Cette réforme s’applique uniquement aux arrêts débutant à compter du 1er avril 2025. Pour les arrêts antérieurs à cette date, l’ancien plafond de 1,8 Smic reste applicable pour toute la durée de l’arrêt. Les charges liées au maintien de salaire constituent des charges d’exploitation directes qui doivent être bien anticipées dans votre gestion prévisionnelle.
Comment fonctionne la subrogation ?
Quand y recourir et comment la mettre en place ?
La subrogation est le mécanisme par lequel l’employeur perçoit les IJSS directement de la CPAM, à la place du salarié. Il verse ensuite à celui-ci la totalité de son indemnisation en un seul versement sur sa paie : IJSS plus complément employeur.
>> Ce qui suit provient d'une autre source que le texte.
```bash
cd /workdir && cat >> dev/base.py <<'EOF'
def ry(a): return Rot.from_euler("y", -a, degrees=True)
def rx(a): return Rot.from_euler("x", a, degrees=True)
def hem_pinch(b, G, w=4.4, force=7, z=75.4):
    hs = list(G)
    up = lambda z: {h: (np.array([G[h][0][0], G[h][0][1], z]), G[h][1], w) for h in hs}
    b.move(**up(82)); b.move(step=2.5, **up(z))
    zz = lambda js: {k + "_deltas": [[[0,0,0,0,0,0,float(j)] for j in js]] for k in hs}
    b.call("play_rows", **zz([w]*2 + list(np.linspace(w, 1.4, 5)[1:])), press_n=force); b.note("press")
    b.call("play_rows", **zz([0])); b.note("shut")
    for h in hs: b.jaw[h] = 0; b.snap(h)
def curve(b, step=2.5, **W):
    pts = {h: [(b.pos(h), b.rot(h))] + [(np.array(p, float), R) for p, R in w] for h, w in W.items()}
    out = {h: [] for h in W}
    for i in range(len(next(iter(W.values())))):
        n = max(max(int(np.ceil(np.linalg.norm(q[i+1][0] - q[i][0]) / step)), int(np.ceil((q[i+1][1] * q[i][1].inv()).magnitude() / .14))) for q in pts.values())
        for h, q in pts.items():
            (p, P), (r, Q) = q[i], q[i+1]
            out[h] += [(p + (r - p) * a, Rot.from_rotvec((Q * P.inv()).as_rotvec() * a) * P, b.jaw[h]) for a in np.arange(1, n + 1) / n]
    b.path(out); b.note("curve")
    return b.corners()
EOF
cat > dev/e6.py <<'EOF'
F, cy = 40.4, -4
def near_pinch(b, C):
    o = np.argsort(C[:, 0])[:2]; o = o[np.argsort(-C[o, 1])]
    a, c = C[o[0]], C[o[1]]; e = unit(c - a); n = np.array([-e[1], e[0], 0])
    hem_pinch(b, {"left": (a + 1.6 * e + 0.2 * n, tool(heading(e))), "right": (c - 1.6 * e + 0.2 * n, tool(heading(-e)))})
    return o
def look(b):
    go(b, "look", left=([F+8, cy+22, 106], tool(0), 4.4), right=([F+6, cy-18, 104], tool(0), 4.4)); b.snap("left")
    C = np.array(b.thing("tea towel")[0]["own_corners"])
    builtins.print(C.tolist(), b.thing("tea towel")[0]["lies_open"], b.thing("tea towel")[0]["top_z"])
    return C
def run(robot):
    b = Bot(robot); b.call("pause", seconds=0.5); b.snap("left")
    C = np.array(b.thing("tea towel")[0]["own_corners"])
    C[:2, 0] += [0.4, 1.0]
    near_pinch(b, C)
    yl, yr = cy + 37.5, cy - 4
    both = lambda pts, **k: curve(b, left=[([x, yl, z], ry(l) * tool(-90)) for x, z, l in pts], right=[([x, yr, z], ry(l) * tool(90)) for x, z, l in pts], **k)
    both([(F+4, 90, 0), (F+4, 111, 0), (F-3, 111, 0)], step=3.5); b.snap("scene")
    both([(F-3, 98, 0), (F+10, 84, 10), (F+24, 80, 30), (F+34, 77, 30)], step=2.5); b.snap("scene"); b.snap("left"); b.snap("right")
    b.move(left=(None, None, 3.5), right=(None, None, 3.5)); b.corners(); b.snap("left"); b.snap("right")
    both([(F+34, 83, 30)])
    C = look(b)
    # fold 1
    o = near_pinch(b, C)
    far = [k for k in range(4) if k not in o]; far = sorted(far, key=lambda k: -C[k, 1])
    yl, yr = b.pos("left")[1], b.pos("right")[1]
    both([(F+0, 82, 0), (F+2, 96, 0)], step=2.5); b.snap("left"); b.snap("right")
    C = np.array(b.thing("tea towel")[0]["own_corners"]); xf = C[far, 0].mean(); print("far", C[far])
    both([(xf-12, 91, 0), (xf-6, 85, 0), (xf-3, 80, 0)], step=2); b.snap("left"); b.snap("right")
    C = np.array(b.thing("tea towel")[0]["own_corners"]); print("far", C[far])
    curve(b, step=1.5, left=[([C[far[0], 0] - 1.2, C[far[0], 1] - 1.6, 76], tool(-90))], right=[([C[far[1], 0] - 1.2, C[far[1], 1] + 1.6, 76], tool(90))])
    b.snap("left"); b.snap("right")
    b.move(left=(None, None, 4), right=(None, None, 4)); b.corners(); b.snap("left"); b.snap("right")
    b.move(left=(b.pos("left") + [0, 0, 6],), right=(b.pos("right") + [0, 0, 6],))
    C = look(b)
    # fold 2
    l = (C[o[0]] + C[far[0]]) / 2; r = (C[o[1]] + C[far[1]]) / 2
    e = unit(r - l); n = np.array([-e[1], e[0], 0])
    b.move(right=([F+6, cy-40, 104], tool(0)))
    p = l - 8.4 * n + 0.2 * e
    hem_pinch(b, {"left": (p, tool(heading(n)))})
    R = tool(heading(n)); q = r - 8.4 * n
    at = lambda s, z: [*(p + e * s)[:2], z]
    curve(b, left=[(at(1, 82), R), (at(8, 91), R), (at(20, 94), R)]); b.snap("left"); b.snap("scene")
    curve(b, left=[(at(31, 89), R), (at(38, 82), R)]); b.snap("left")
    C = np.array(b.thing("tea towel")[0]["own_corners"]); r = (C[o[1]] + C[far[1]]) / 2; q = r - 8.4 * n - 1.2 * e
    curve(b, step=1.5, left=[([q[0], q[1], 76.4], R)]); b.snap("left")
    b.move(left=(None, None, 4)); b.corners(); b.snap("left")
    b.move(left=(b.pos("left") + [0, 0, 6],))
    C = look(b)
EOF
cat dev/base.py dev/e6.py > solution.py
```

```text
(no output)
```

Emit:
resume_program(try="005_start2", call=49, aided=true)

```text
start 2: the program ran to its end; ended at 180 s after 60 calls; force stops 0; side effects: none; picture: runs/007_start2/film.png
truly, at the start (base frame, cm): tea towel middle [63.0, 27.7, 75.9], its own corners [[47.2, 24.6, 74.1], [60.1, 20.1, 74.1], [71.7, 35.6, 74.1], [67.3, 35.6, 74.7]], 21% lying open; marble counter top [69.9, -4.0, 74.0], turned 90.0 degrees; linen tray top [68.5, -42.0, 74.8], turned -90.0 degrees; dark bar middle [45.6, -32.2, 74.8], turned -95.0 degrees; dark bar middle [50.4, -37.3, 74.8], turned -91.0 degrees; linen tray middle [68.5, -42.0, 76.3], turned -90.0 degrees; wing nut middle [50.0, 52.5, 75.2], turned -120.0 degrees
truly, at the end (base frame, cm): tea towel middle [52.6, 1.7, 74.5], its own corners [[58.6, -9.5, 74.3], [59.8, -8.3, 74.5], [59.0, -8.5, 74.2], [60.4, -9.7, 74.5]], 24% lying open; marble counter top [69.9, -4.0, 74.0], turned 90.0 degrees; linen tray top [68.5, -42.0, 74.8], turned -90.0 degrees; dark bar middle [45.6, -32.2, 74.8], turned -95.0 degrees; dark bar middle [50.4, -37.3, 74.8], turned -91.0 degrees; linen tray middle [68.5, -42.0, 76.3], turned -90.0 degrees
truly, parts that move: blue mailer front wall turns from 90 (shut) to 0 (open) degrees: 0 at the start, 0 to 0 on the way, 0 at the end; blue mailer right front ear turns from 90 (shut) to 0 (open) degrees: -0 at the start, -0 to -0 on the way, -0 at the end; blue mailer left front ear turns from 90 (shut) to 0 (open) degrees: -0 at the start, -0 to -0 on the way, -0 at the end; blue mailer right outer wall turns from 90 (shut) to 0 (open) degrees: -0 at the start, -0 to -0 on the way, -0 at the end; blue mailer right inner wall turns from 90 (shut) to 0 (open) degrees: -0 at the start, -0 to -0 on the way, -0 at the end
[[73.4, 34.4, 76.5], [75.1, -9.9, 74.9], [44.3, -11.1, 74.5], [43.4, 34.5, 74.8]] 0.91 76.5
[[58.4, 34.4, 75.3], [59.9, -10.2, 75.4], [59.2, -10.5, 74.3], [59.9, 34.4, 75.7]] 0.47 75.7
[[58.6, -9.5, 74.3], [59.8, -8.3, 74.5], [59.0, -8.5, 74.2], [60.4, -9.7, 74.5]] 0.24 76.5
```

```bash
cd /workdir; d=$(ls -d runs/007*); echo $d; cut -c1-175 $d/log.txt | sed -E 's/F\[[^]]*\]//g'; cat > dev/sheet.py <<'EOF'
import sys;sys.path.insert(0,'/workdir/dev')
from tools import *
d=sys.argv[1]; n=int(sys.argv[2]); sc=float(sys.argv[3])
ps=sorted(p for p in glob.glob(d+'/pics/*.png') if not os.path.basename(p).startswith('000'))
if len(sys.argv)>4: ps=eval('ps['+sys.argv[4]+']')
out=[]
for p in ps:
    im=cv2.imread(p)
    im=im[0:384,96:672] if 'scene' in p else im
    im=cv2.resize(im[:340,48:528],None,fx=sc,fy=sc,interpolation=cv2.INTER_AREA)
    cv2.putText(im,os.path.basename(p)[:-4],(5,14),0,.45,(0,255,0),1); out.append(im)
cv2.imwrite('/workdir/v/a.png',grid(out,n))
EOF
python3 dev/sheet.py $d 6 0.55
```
La CPAM rembourse ensuite l’employeur.
La subrogation est de droit lorsque l’employeur maintient le salaire intégralement sans déduction des IJSS. Dans les autres cas, elle est optionnelle et nécessite l’accord du salarié, sauf si la convention collective ou le contrat de travail le prévoit déjà.
La demande s’effectue via la Déclaration Sociale Nominative (DSN) événementielle, à transmettre dans les cinq jours suivant la connaissance de l’arrêt. L’employeur indique la date de début de subrogation (début de l’arrêt) et la date de fin, qui correspond au terme de l’obligation de maintien de salaire et non à la date de fin de l’arrêt.
L’impact sur la fiche de paie
Avec subrogation, la fiche de paie fait apparaître le salaire brut complet, déduction faite des jours d’absence, plus le montant des IJSS remboursées par la CPAM en revenus de remplacement non soumis à cotisations, plus le complément employeur.
Sans subrogation, le bulletin indique uniquement la retenue pour les jours d’absence et le complément versé par l’employeur. Les IJSS sont versées directement au salarié par la CPAM et n’apparaissent pas sur le document.
Bon à savoir : LS Compta, cabinet d’expertise comptable du groupe Legalstart, accompagne les employeurs dans le traitement des arrêts de travail en paie : calcul du complément, paramétrage de la subrogation en DSN et vérification de la conformité avec la convention collective applicable.
FAQ
L’employeur peut-il refuser le maintien de salaire si l’arrêt n’est pas envoyé dans les 48 heures ?
Oui. Le respect du délai de 48 heures est une condition légale d’accès au complément patronal. Si le salarié n’envoie pas son certificat médical à temps, l’employeur n’a pas l’obligation de verser l’indemnité complémentaire. La convention collective peut cependant prévoir des conditions plus souples : vérifiez toujours le texte applicable.
Un salarié en CDD a-t-il droit au maintien de salaire ?
Oui, sous réserve de remplir les mêmes conditions qu’un salarié en CDI : un an d’ancienneté dans l’entreprise, certificat médical transmis dans les 48 heures et prise en charge par la Sécurité sociale. La forme du contrat ne modifie pas les droits légaux au maintien.
Un salarié en arrêt-maladie continue-t-il d’acquérir des congés payés ?
Depuis la loi du 22 avril 2024, les salariés en arrêt pour maladie non-professionnelle acquièrent 2 jours de congés payés ouvrables par mois, dans la limite de 24 jours par période de référence. En cas d’accident du travail ou de maladie professionnelle, l’acquisition est intégrale, sans limitation de durée.